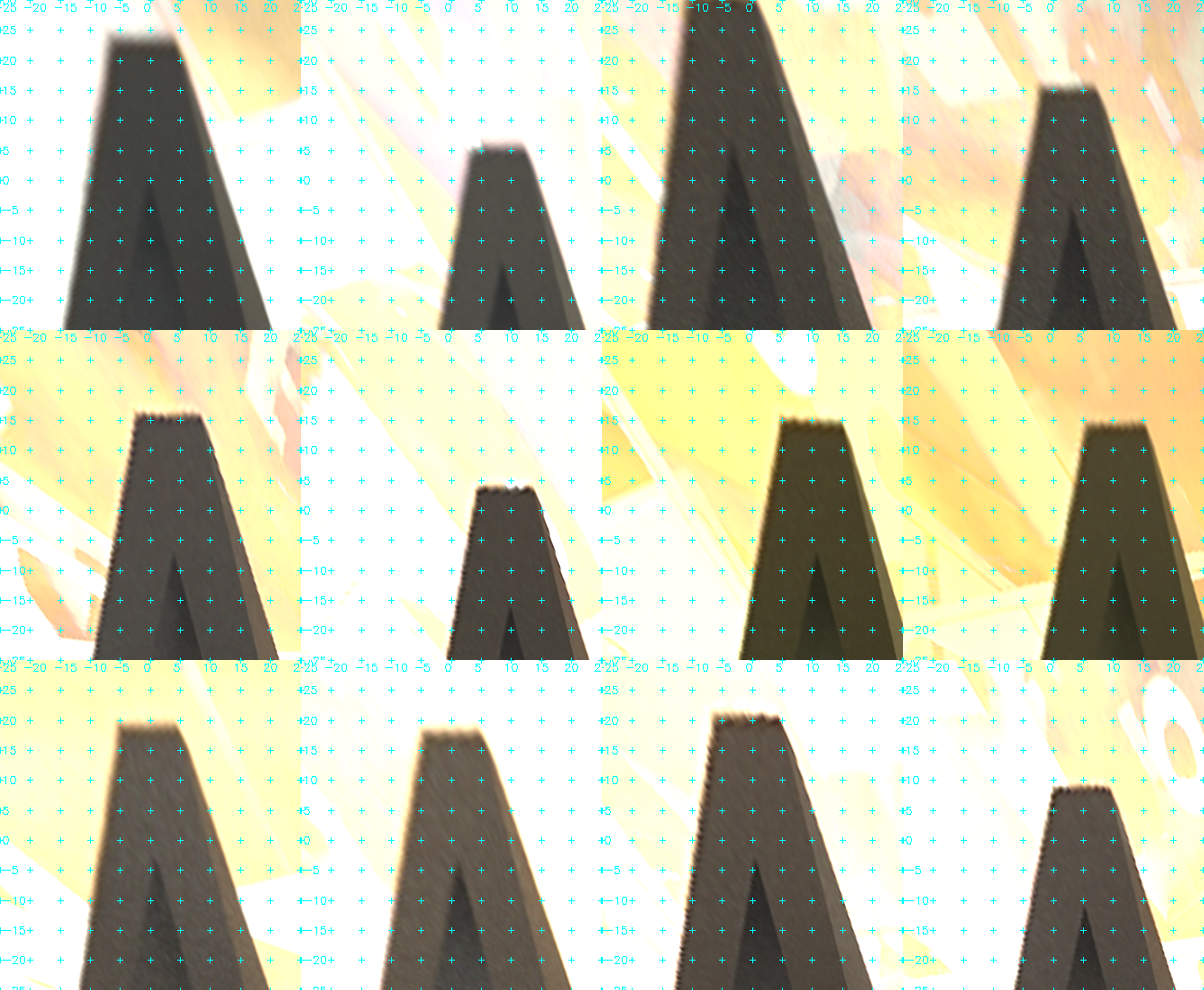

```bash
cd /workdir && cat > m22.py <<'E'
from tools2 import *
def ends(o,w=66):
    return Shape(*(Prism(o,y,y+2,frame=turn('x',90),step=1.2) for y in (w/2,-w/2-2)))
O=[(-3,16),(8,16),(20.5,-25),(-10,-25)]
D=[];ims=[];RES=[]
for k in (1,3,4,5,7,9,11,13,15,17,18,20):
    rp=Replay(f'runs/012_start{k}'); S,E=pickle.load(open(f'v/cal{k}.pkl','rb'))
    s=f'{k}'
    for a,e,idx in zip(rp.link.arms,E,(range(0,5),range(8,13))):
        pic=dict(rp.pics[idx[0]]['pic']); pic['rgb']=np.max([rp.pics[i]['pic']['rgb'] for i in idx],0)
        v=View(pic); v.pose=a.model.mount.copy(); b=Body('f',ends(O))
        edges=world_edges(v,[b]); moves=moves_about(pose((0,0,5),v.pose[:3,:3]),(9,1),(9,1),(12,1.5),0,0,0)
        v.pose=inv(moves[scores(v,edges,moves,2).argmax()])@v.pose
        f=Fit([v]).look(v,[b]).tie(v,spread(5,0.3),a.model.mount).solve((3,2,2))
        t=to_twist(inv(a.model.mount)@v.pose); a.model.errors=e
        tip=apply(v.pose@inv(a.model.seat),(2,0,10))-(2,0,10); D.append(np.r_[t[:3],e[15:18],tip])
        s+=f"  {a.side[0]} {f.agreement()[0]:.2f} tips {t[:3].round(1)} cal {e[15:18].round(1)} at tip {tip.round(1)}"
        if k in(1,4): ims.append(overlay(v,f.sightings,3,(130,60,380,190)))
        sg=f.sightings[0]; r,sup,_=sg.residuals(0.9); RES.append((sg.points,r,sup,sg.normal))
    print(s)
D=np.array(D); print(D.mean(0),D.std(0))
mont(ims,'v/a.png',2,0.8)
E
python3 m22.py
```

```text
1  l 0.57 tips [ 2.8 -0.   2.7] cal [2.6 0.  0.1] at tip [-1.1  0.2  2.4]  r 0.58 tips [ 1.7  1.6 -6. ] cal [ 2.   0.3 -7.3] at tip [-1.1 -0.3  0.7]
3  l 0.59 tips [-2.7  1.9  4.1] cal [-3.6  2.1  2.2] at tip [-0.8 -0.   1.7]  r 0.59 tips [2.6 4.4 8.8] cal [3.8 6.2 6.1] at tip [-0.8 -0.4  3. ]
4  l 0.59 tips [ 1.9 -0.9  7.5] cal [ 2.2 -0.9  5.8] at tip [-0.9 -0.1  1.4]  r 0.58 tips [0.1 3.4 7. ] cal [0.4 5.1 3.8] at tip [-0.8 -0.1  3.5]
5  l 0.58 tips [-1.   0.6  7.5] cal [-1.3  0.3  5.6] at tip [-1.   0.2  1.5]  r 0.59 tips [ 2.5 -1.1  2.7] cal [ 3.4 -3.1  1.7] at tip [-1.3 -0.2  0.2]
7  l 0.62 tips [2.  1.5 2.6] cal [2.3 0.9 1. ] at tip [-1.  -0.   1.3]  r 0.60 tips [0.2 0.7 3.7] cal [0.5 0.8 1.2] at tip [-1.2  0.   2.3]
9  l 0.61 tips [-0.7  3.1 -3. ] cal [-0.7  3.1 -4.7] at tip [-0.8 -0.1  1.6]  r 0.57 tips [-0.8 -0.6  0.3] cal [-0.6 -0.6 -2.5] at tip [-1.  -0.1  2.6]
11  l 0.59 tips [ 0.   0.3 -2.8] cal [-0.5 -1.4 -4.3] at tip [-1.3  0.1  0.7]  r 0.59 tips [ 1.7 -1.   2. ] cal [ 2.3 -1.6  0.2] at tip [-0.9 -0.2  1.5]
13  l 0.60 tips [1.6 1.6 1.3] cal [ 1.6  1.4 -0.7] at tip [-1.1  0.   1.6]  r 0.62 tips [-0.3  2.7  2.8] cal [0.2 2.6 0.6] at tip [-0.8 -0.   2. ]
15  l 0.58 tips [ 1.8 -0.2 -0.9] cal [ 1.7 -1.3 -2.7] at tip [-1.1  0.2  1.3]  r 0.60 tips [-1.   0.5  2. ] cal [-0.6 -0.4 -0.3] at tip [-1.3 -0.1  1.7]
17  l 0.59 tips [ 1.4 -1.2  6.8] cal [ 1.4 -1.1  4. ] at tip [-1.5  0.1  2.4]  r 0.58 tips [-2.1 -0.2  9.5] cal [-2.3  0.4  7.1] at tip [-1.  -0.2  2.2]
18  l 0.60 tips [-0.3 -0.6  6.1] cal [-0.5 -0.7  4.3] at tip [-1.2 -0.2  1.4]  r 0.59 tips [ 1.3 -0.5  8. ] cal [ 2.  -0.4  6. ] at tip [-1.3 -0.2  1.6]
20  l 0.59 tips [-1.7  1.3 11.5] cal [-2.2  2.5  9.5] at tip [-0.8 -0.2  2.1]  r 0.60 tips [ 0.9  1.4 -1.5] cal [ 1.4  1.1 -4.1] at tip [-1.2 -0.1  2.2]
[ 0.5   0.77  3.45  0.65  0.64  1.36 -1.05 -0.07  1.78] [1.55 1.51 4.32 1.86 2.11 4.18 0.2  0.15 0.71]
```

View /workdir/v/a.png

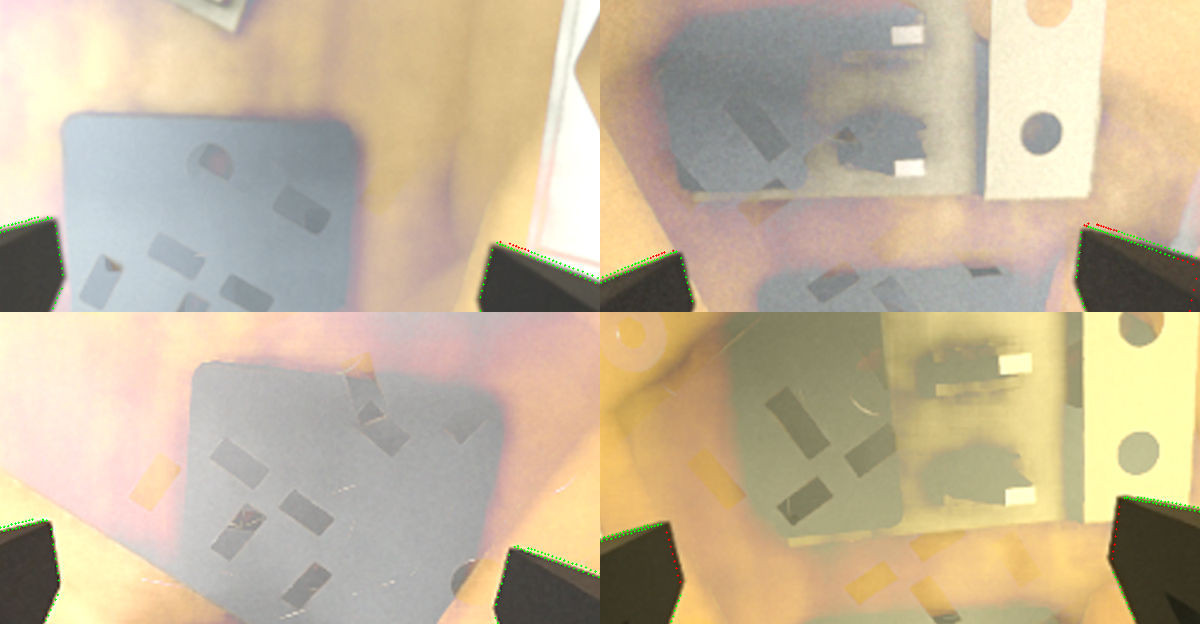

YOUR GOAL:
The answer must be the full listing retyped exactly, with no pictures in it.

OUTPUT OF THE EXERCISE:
```bash
cd /workdir && cat > m22.py <<'E'
from tools2 import *
def ends(o,w=66):
    return Shape(*(Prism(o,y,y+2,frame=turn('x',90),step=1.2) for y in (w/2,-w/2-2)))
O=[(-3,16),(8,16),(20.5,-25),(-10,-25)]
D=[];ims=[];RES=[]
for k in (1,3,4,5,7,9,11,13,15,17,18,20):
    rp=Replay(f'runs/012_start{k}'); S,E=pickle.load(open(f'v/cal{k}.pkl','rb'))
    s=f'{k}'
    for a,e,idx in zip(rp.link.arms,E,(range(0,5),range(8,13))):
        pic=dict(rp.pics[idx[0]]['pic']); pic['rgb']=np.max([rp.pics[i]['pic']['rgb'] for i in idx],0)
        v=View(pic); v.pose=a.model.mount.copy(); b=Body('f',ends(O))
        edges=world_edges(v,[b]); moves=moves_about(pose((0,0,5),v.pose[:3,:3]),(9,1),(9,1),(12,1.5),0,0,0)
        v.pose=inv(moves[scores(v,edges,moves,2).argmax()])@v.pose
        f=Fit([v]).look(v,[b]).tie(v,spread(5,0.3),a.model.mount).solve((3,2,2))
        t=to_twist(inv(a.model.mount)@v.pose); a.model.errors=e
        tip=apply(v.pose@inv(a.model.seat),(2,0,10))-(2,0,10); D.append(np.r_[t[:3],e[15:18],tip])
        s+=f"  {a.side[0]} {f.agreement()[0]:.2f} tips {t[:3].round(1)} cal {e[15:18].round(1)} at tip {tip.round(1)}"
        if k in(1,4): ims.append(overlay(v,f.sightings,3,(130,60,380,190)))
        sg=f.sightings[0]; r,sup,_=sg.residuals(0.9); RES.append((sg.points,r,sup,sg.normal))
    print(s)
D=np.array(D); print(D.mean(0),D.std(0))
mont(ims,'v/a.png',2,0.8)
E
python3 m22.py
```

```text
1  l 0.57 tips [ 2.8 -0.   2.7] cal [2.6 0.  0.1] at tip [-1.1  0.2  2.4]  r 0.58 tips [ 1.7  1.6 -6. ] cal [ 2.   0.3 -7.3] at tip [-1.1 -0.3  0.7]
3  l 0.59 tips [-2.7  1.9  4.1] cal [-3.6  2.1  2.2] at tip [-0.8 -0.   1.7]  r 0.59 tips [2.6 4.4 8.8] cal [3.8 6.2 6.1] at tip [-0.8 -0.4  3. ]
4  l 0.59 tips [ 1.9 -0.9  7.5] cal [ 2.2 -0.9  5.8] at tip [-0.9 -0.1  1.4]  r 0.58 tips [0.1 3.4 7. ] cal [0.4 5.1 3.8] at tip [-0.8 -0.1  3.5]
5  l 0.58 tips [-1.   0.6  7.5] cal [-1.3  0.3  5.6] at tip [-1.   0.2  1.5]  r 0.59 tips [ 2.5 -1.1  2.7] cal [ 3.4 -3.1  1.7] at tip [-1.3 -0.2  0.2]
7  l 0.62 tips [2.  1.5 2.6] cal [2.3 0.9 1. ] at tip [-1.  -0.   1.3]  r 0.60 tips [0.2 0.7 3.7] cal [0.5 0.8 1.2] at tip [-1.2  0.   2.3]
9  l 0.61 tips [-0.7  3.1 -3. ] cal [-0.7  3.1 -4.7] at tip [-0.8 -0.1  1.6]  r 0.57 tips [-0.8 -0.6  0.3] cal [-0.6 -0.6 -2.5] at tip [-1.  -0.1  2.6]
11  l 0.59 tips [ 0.   0.3 -2.8] cal [-0.5 -1.4 -4.3] at tip [-1.3  0.1  0.7]  r 0.59 tips [ 1.7 -1.   2. ] cal [ 2.3 -1.6  0.2] at tip [-0.9 -0.2  1.5]
13  l 0.60 tips [1.6 1.6 1.3] cal [ 1.6  1.4 -0.7] at tip [-1.1  0.   1.6]  r 0.62 tips [-0.3  2.7  2.8] cal [0.2 2.6 0.6] at tip [-0.8 -0.   2. ]
15  l 0.58 tips [ 1.8 -0.2 -0.9] cal [ 1.7 -1.3 -2.7] at tip [-1.1  0.2  1.3]  r 0.60 tips [-1.   0.5  2. ] cal [-0.6 -0.4 -0.3] at tip [-1.3 -0.1  1.7]
17  l 0.59 tips [ 1.4 -1.2  6.8] cal [ 1.4 -1.1  4. ] at tip [-1.5  0.1  2.4]  r 0.58 tips [-2.1 -0.2  9.5] cal [-2.3  0.4  7.1] at tip [-1.  -0.2  2.2]
18  l 0.60 tips [-0.3 -0.6  6.1] cal [-0.5 -0.7  4.3] at tip [-1.2 -0.2  1.4]  r 0.59 tips [ 1.3 -0.5  8. ] cal [ 2.  -0.4  6. ] at tip [-1.3 -0.2  1.6]
20  l 0.59 tips [-1.7  1.3 11.5] cal [-2.2  2.5  9.5] at tip [-0.8 -0.2  2.1]  r 0.60 tips [ 0.9  1.4 -1.5] cal [ 1.4  1.1 -4.1] at tip [-1.2 -0.1  2.2]
[ 0.5   0.77  3.45  0.65  0.64  1.36 -1.05 -0.07  1.78] [1.55 1.51 4.32 1.86 2.11 4.18 0.2  0.15 0.71]
```

View /workdir/v/a.png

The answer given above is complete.